Most of the added statements and variables are more or less explaining itself. However, a couple of things do need to be looked into. I changed the status of the pin assignments from a variable to a constant by adding “const” to the statements. The next variable which needs a little more explanation is the lightOutput[] array. I have assigned a 1 to lightOutput[0] for room 1 (bed1) to switch on the lights and a 0 to switch them back off. The next room (bed2) will have a 2 assigned to lightOutput[1] to switch on the lights and again the 0 to switch them off. The third room will switch on with 4 and room number 4 switches on with 8.

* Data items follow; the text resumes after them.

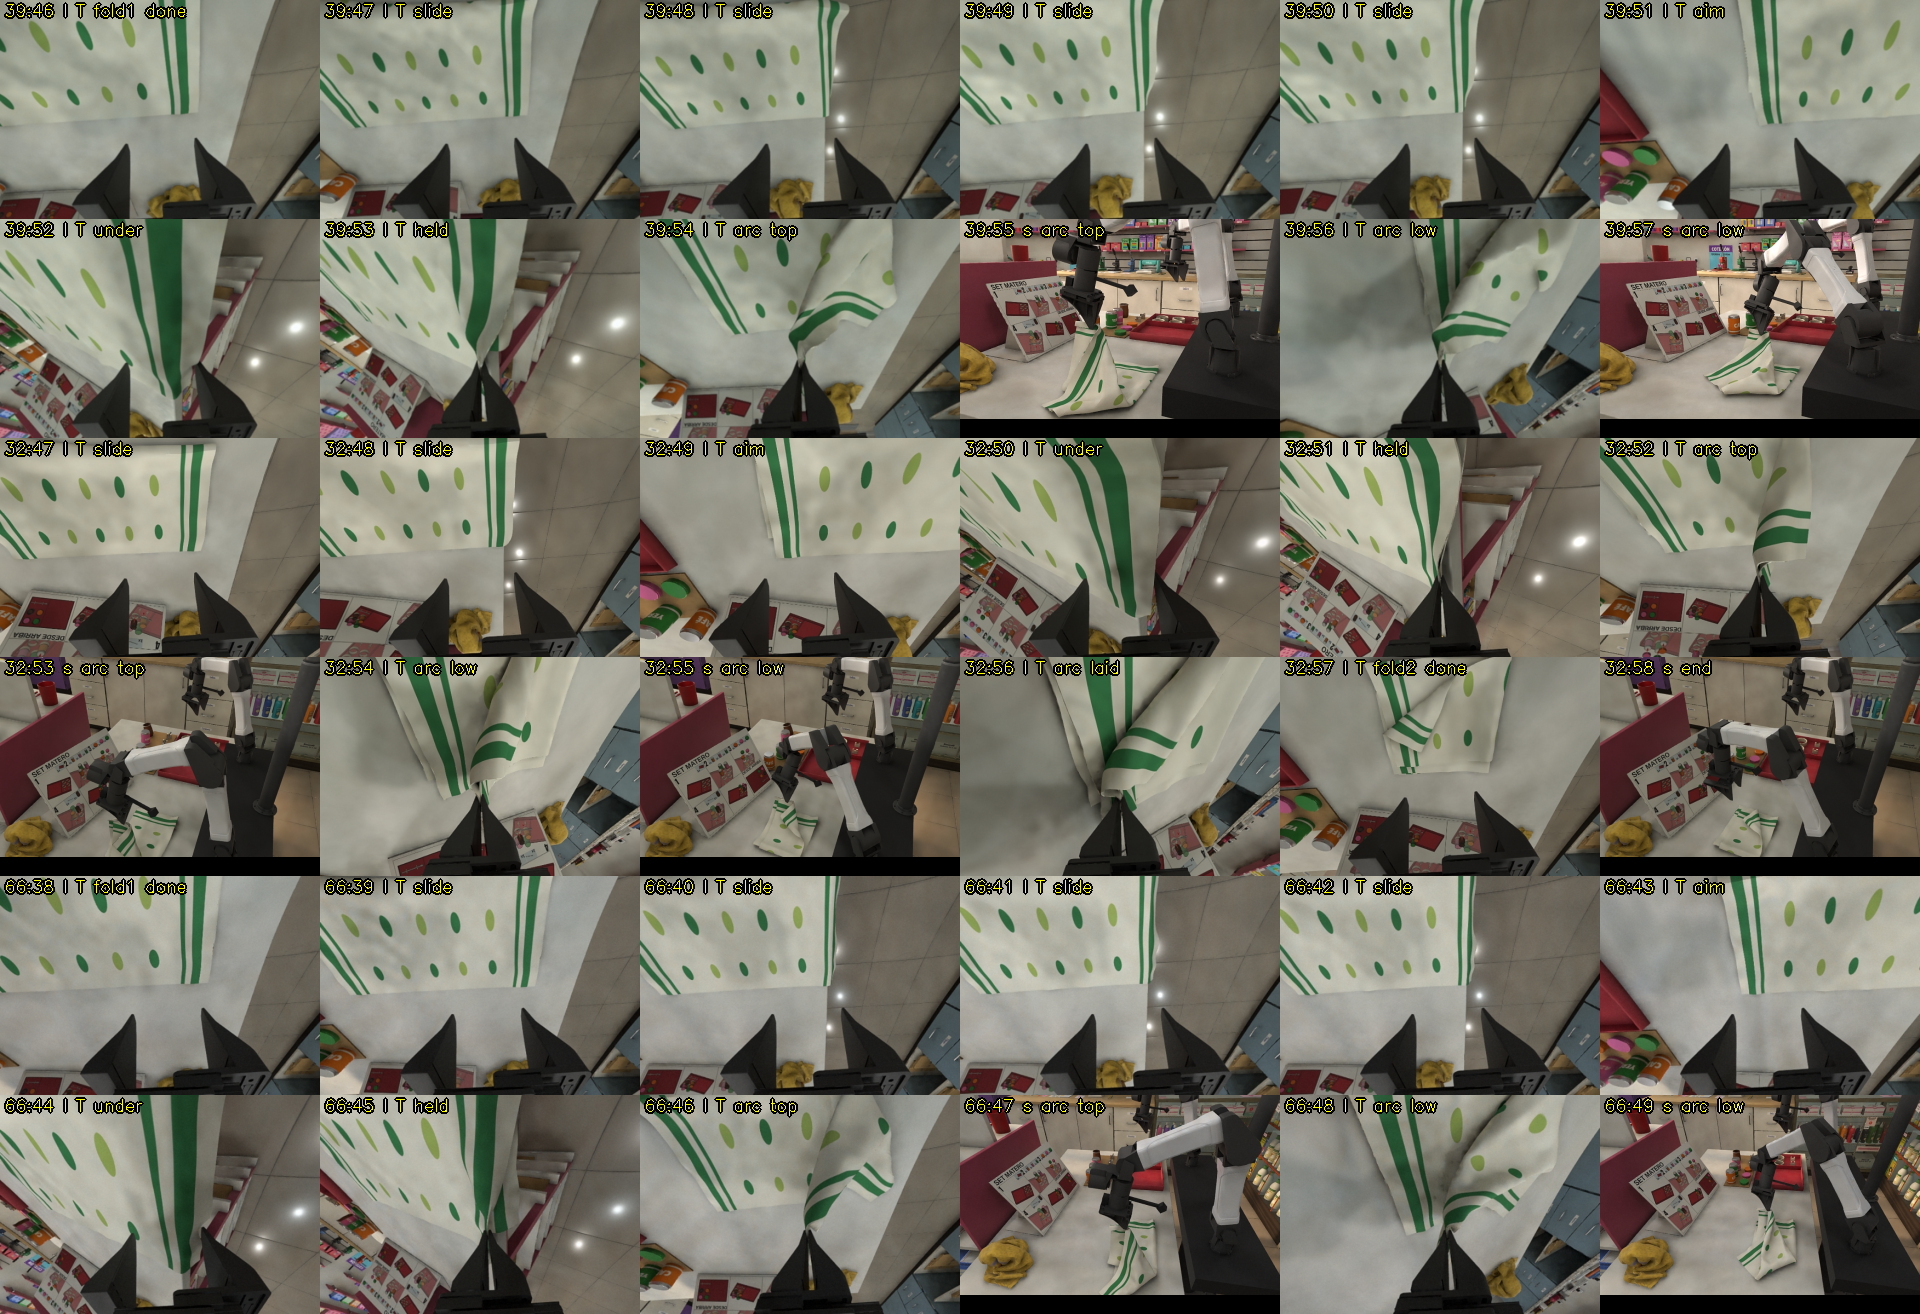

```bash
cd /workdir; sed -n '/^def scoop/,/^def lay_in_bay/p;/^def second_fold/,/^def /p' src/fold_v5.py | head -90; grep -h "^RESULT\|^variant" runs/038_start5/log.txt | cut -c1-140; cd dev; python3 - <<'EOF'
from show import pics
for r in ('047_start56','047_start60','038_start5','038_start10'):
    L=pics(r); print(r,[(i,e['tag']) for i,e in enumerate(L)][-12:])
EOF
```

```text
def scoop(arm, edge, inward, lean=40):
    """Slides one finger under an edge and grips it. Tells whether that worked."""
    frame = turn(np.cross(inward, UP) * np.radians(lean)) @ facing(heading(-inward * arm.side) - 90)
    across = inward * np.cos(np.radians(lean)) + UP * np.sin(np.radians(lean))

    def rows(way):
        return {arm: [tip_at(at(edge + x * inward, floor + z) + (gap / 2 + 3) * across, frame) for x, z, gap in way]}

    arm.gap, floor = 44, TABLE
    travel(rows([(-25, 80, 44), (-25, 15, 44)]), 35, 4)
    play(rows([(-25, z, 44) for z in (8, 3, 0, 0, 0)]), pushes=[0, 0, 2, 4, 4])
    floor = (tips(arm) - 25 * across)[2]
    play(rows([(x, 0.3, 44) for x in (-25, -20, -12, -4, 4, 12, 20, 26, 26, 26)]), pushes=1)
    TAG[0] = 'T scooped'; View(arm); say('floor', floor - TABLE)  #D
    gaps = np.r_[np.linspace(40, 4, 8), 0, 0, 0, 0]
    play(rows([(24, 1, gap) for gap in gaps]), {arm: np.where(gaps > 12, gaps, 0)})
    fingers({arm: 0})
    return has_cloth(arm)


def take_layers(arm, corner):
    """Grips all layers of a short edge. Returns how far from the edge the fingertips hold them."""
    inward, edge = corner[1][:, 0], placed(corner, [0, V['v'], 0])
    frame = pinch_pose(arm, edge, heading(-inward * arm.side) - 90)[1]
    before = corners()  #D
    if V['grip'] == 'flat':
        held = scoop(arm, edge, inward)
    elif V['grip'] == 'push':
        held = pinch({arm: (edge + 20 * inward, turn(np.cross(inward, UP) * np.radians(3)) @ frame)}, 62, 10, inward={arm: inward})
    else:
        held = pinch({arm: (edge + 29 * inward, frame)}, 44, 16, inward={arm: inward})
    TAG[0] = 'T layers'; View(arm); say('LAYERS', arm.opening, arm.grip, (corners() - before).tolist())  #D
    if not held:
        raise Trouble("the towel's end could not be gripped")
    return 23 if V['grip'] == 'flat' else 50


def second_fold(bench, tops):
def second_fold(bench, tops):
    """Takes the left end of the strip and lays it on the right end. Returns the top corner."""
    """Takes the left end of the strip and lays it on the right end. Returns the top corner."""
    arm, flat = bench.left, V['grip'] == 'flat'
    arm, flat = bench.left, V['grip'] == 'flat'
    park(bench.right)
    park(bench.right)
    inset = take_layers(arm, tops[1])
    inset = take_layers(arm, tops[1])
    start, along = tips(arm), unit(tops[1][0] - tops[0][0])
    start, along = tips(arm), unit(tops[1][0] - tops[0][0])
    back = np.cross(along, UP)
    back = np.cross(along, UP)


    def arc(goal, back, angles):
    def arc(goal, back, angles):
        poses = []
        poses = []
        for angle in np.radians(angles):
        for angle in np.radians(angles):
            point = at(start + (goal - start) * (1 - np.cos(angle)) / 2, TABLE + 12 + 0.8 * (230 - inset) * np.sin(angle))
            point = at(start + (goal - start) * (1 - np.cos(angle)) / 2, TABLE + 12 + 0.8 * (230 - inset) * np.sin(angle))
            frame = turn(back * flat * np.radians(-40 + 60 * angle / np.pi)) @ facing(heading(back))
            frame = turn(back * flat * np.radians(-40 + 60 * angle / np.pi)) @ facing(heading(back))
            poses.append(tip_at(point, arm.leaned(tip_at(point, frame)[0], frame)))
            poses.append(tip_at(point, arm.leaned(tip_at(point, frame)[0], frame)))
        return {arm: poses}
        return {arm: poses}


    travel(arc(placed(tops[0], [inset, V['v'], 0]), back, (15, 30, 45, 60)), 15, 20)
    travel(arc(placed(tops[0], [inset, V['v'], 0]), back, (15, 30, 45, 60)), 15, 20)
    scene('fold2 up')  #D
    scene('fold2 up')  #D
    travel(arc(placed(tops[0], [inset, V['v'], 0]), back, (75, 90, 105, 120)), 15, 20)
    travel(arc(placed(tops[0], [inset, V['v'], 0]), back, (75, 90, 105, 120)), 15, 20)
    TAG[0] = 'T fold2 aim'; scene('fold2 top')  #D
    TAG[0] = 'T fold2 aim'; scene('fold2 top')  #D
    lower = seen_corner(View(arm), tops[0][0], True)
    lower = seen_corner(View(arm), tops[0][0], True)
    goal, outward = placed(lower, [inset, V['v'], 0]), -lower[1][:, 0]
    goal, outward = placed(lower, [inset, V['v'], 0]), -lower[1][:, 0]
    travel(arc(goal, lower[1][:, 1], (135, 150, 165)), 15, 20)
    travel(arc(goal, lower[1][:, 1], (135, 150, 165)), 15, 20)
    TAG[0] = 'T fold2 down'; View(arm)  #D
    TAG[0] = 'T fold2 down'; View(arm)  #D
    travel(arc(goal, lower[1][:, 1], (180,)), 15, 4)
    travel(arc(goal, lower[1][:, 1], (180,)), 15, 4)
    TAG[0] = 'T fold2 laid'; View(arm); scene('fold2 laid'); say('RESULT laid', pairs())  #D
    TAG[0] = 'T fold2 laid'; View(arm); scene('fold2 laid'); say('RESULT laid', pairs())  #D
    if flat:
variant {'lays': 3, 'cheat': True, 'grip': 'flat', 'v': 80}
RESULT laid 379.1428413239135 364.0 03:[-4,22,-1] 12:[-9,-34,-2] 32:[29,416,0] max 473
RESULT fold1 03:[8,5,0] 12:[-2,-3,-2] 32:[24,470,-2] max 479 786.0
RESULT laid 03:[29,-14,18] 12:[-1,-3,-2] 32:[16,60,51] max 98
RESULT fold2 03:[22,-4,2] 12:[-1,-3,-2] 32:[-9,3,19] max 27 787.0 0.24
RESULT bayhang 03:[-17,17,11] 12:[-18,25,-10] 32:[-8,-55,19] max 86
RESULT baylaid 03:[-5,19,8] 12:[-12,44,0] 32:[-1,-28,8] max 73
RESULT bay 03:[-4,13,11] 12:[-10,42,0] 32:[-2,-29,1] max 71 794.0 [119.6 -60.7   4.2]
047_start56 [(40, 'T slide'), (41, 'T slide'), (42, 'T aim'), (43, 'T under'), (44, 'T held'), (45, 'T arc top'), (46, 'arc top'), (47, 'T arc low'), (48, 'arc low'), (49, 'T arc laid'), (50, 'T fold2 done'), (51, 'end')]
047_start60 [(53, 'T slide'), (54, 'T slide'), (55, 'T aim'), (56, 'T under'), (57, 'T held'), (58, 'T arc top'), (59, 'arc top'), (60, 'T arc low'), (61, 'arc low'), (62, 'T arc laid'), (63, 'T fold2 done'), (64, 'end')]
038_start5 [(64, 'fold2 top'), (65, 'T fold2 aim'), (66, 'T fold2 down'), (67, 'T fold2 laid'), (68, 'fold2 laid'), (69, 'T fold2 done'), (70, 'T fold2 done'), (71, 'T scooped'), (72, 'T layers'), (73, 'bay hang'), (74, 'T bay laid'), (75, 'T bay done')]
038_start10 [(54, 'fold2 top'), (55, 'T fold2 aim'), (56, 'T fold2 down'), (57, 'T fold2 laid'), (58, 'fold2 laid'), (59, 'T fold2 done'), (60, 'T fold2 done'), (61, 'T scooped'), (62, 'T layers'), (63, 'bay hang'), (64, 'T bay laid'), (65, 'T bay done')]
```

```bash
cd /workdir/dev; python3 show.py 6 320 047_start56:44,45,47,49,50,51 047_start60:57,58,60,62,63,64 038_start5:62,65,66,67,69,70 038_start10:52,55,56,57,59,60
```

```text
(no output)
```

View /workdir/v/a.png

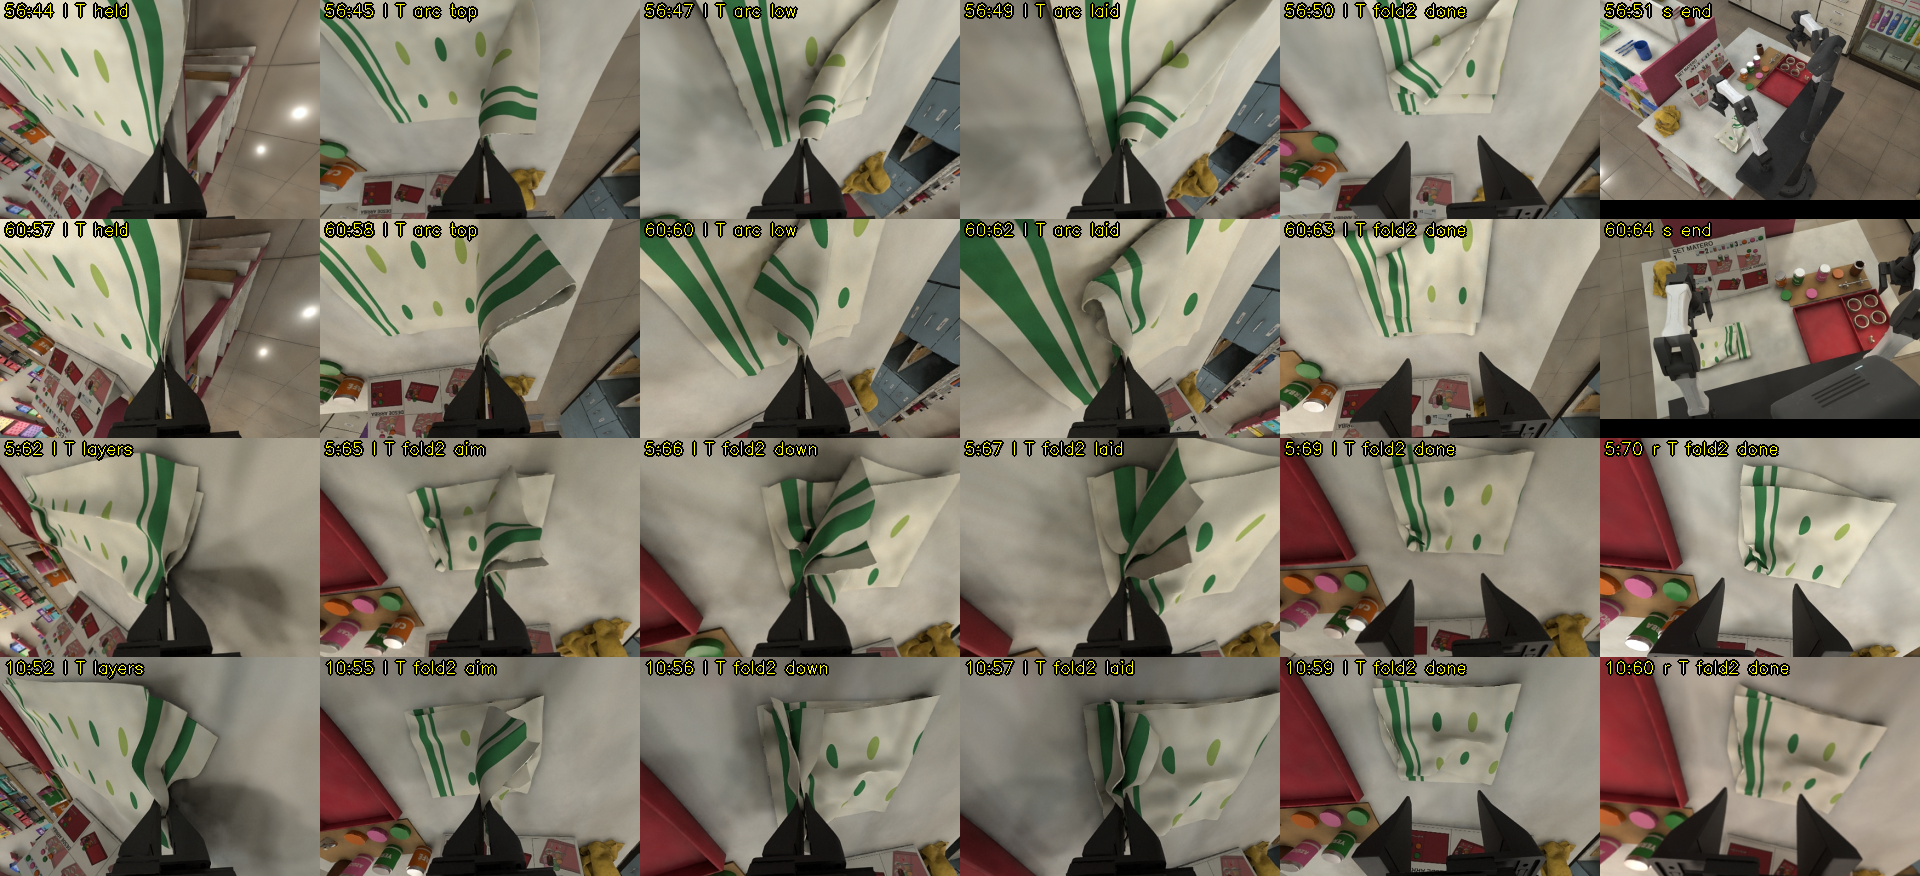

With two shift registers in the output stage we are having a 16 bit output. Lets have a quick look again at binary numbers:
1 in a 16 bit binary will convert to 0000000000000001
2 in a 16 bit binary will convert to 0000000000000010
4 in a 16 bit binary will convert to 0000000000000100
8 in a 16 bit binary will convert to 0000000000001000
16 in a 16 bit binary will convert to 0000000000010000
32 in a 16 bit binary will convert to 0000000000100000
64 in a 16 bit binary will convert to 0000000001000000
and so on......
Our output shift register will activate the output pin according to the bit being set to 1. If we want multiple rooms switched on we have to send a number which converts to a binary corresponding to
to the bits set to 1 where we want to switch on the lights. If we want to switch on the lights in room 1 and room 3 we need to send the number 5 which converts to 0000000000000101. If we want to switch on the lights in the rooms 3, 4 and 7 we need to send the number 76 which will convert to a binary of 0000000001001100.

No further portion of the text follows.